Travail et risques pour la reproduction : anticiper pour mieux prévenir

S. Malard Hygiène et Sécurité du travail, 2020, n°261, pp. 6-10. Références

L’impact réel entre exposition professionnelle et troubles de la fertilité, développement de la descendance ou effets sur l’allaitement, rend primordiale l’évaluation des risques, dans un objectif de prévention.
Cette évaluation concerne les substances chimiques, les nuisances physiques, biologiques et psycho-organisationnelles et cet article offre des pistes de réflexion et d’action.
Il faut tenir compte des nombreuses spécificités selon le genre, les relations dose-effet, les effets non liés à la dose, les effets difficilement évaluables, les effets différés.
La grossesse est une période particulièrement cruciale mais les effets potentiels varient selon les périodes d’exposition. Il faut s’intéresser aux fenêtres de vulnérabilité et aux seuils d’innocuité spécifiques à chaque substance chimique.
Les nuisances physiques seront elles aussi évaluées : rayonnements ionisants, rayonnements électromagnétiques, bruit, charge physique, à coté des agents infectieux et des risques psycho-organisationnels (travail posté, travail de nuit et stress).
Face à une telle complexité, il sera prudent de s’entourer de la collaboration des équipes pluridisciplinaires des services de santé au travail.

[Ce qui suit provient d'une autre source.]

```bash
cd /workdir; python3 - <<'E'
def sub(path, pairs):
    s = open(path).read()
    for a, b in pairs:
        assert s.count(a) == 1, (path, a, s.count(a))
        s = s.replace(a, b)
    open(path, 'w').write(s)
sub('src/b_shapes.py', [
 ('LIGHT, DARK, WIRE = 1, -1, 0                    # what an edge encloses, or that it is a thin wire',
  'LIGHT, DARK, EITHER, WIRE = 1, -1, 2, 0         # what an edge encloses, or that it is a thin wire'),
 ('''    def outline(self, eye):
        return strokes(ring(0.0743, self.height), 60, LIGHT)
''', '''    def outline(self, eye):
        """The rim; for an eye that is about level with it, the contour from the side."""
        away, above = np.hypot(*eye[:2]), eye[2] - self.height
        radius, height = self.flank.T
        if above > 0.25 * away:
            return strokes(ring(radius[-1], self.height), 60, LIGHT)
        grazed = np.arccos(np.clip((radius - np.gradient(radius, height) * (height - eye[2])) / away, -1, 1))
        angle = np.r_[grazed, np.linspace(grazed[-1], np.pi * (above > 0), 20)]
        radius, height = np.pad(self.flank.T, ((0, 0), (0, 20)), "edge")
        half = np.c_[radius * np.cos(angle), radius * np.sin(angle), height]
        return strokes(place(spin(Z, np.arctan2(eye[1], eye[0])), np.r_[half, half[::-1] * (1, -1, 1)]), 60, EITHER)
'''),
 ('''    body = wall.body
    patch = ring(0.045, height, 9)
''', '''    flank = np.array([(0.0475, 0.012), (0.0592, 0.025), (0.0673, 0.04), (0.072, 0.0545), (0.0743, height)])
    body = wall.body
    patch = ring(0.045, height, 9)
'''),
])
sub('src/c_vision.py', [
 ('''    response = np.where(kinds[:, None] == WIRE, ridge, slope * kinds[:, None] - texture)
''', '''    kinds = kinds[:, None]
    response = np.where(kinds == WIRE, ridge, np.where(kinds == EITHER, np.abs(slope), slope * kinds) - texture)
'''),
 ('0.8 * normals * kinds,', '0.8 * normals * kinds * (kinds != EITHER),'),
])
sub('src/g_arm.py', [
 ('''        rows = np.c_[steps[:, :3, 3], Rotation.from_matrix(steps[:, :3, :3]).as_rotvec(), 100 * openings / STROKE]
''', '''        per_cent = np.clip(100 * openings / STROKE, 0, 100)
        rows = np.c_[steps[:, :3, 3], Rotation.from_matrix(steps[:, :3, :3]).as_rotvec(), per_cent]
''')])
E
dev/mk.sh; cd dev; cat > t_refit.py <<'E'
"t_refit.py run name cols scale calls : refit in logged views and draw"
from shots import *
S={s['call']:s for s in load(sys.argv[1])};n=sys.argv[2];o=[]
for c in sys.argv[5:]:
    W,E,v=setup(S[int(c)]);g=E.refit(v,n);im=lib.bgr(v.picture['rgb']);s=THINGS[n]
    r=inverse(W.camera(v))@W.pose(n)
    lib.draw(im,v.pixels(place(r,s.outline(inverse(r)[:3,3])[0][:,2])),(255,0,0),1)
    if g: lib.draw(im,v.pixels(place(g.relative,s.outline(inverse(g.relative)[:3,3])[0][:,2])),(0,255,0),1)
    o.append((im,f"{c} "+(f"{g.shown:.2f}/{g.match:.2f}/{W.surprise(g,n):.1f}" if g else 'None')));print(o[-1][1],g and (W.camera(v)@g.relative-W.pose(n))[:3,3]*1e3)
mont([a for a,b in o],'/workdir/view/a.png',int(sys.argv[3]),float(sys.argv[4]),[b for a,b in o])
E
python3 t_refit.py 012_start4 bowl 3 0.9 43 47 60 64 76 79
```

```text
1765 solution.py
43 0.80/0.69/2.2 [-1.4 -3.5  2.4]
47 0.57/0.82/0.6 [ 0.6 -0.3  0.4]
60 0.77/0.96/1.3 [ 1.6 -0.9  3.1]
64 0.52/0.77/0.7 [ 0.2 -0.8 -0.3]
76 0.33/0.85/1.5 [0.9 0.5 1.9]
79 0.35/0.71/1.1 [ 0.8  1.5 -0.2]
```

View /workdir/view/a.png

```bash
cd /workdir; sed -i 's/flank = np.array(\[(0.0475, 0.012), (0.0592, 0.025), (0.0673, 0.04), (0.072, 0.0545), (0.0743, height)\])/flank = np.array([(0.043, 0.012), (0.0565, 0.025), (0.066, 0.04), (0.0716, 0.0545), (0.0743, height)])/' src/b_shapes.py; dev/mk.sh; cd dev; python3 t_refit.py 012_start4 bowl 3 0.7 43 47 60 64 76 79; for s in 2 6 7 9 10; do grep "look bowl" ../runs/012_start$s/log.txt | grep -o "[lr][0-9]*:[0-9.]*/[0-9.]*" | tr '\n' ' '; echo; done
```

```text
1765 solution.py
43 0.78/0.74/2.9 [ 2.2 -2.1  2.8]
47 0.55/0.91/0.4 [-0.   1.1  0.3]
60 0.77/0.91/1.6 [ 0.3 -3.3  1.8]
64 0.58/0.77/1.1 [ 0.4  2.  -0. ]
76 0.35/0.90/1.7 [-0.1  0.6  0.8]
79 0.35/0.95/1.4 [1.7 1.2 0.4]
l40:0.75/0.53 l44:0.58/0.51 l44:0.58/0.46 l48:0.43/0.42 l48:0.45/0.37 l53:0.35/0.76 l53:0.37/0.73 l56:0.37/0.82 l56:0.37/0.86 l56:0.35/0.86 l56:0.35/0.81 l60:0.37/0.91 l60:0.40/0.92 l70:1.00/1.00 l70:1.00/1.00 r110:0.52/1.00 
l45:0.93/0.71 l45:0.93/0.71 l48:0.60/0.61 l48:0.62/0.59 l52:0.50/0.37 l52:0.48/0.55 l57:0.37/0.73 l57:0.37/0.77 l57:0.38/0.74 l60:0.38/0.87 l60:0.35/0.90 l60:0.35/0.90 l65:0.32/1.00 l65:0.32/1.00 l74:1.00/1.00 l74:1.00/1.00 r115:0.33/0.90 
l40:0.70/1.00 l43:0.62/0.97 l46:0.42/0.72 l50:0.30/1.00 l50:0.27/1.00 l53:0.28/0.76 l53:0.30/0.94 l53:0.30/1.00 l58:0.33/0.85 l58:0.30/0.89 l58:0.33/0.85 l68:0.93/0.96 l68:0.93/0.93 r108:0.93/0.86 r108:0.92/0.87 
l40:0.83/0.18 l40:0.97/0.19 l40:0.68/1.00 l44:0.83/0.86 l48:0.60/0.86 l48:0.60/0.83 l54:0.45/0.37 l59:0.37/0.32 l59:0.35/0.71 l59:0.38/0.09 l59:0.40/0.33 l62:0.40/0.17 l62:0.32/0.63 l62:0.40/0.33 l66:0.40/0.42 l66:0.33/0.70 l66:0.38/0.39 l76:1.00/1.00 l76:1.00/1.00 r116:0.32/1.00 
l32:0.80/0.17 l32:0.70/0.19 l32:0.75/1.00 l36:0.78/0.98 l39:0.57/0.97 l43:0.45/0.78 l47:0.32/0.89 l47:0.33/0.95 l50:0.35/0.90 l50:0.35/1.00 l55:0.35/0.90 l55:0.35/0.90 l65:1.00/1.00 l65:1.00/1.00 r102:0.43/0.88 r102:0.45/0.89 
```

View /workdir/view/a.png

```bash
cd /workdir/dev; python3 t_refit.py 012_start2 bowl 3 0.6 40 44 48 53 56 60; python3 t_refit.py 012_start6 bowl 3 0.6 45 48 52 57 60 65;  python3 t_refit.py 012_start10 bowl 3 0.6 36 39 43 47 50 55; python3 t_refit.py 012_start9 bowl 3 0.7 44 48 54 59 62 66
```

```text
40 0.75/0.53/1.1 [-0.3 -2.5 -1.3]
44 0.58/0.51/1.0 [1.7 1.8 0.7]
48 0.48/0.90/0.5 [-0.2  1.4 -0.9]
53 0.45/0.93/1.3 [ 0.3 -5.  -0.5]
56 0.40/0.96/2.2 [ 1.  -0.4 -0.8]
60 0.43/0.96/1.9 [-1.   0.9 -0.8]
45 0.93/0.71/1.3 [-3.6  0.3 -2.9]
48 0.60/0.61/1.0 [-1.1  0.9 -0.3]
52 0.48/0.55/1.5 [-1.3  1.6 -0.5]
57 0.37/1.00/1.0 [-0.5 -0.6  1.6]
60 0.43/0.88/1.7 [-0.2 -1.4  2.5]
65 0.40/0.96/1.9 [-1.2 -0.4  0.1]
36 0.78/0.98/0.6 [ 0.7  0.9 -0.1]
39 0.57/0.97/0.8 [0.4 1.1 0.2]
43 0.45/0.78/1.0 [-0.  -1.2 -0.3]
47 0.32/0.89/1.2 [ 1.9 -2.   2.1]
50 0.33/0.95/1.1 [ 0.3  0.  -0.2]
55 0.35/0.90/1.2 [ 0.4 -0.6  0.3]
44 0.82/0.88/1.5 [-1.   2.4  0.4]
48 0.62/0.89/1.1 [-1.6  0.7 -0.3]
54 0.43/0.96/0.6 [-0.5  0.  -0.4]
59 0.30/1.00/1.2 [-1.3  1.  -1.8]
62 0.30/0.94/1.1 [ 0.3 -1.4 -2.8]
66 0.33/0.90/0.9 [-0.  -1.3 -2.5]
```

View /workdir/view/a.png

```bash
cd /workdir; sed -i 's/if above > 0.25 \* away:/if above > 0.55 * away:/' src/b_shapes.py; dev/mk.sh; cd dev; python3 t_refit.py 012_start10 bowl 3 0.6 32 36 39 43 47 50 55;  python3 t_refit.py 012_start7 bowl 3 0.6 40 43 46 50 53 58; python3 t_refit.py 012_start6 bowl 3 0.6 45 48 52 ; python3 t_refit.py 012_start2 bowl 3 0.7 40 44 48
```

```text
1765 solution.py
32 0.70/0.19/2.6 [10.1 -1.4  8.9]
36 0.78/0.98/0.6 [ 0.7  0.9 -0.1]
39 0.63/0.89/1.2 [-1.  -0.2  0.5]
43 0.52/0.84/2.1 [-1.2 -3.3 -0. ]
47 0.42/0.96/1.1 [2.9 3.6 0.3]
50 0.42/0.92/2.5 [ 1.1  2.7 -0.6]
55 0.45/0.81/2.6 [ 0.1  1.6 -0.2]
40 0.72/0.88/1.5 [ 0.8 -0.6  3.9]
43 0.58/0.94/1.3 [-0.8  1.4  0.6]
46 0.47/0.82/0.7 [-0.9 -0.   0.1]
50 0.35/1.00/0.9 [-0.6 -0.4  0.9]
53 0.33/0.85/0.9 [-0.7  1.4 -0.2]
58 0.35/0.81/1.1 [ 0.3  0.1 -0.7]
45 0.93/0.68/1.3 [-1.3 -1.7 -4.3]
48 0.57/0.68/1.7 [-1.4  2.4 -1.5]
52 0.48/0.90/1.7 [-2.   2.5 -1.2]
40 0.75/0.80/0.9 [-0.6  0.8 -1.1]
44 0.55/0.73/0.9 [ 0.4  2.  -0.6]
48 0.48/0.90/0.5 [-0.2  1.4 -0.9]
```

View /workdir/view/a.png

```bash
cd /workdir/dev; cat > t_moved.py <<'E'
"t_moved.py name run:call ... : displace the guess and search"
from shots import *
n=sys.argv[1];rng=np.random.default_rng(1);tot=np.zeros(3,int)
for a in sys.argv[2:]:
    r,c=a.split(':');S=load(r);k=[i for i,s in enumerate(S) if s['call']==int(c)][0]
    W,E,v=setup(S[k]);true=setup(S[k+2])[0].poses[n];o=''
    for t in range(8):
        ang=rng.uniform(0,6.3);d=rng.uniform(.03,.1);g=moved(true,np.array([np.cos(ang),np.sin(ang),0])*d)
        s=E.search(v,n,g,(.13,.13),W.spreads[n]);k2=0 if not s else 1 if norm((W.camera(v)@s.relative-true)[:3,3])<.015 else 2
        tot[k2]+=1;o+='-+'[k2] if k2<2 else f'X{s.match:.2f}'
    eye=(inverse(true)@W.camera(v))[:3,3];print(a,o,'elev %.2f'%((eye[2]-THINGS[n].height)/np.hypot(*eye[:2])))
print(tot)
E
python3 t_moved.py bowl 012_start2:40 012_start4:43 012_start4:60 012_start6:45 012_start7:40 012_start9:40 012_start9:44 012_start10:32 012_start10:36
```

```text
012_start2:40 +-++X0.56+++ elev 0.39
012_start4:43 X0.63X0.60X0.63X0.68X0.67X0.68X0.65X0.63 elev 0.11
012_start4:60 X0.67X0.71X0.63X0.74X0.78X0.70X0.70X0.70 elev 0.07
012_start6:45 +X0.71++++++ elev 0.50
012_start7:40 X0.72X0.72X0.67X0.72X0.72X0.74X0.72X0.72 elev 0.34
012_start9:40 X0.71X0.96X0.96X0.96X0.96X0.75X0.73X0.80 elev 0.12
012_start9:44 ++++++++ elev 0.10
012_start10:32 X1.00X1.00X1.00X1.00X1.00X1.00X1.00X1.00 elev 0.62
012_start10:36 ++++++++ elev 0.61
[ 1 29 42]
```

L’auteur regrette que la logique scientifique s’oppose parfois à la stratégie réglementaire qui ne tient pas toujours compte des spécificités des risques pour la reproduction. C’est ainsi que le principe de précaution devrait être réservé aux situations d’exposition susceptibles d’entraîner des effets sans seuil ou pour lesquels la détermination des seuils d’innocuité est impossible. De même, les dispositions générales de prévention des risques liés au bruit ne sont pas adaptées à la situation particulière des femmes enceintes.
Dès lors, l’information des salariés en âge de procréer est une nécessité incontournable car la réglementation visant à protéger les femmes enceintes ne s’applique qu’une fois la grossesse déclarée, alors que de nombreux risques impactent la période pré-conceptionnelle et les premiers mois de la grossesse.